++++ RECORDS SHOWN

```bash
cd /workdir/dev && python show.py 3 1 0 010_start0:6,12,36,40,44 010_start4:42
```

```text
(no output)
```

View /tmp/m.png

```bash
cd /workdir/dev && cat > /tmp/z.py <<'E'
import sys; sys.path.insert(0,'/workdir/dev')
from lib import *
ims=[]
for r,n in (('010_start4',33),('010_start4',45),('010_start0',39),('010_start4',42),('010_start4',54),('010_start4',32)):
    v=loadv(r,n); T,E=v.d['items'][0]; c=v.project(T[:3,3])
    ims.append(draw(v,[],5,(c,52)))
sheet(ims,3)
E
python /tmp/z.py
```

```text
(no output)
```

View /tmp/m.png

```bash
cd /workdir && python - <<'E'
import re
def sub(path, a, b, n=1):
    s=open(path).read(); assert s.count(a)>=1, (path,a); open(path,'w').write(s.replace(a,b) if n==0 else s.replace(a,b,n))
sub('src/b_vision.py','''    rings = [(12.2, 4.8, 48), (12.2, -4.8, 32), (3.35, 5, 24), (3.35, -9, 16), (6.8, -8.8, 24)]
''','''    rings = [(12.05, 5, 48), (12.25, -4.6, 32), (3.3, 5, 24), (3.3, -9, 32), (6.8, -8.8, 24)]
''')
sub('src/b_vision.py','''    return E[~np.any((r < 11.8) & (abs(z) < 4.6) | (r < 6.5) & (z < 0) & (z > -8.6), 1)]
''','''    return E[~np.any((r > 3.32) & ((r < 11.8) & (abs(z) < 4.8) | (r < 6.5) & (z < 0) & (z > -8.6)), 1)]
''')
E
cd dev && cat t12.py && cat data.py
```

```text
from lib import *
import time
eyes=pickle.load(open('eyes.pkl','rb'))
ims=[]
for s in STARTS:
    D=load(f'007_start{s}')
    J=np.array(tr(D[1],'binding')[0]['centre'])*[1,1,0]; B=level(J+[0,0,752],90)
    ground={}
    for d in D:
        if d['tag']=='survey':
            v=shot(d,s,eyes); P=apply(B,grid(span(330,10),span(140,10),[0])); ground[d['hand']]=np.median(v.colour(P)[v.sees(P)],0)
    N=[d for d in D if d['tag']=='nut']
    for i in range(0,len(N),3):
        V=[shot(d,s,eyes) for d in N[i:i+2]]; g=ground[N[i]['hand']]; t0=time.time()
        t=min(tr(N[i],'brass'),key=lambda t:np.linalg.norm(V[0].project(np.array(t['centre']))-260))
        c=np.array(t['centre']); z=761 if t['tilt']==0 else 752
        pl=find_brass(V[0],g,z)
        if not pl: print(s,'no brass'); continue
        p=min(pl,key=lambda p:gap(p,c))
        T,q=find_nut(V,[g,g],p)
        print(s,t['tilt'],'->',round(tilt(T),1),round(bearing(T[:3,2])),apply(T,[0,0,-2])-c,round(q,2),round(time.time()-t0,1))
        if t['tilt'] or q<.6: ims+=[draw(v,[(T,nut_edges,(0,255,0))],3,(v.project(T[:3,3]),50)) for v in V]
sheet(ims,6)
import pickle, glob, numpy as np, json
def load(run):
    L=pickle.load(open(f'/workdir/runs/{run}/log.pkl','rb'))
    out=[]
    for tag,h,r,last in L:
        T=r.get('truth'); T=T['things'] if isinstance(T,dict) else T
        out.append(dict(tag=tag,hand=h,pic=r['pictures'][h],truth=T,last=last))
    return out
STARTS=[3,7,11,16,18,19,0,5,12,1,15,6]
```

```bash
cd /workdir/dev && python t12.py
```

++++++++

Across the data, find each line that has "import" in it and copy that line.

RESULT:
import sys; sys.path.insert(0,'/workdir/dev')
from lib import *
import re
from lib import *
import time
import pickle, glob, numpy as np, json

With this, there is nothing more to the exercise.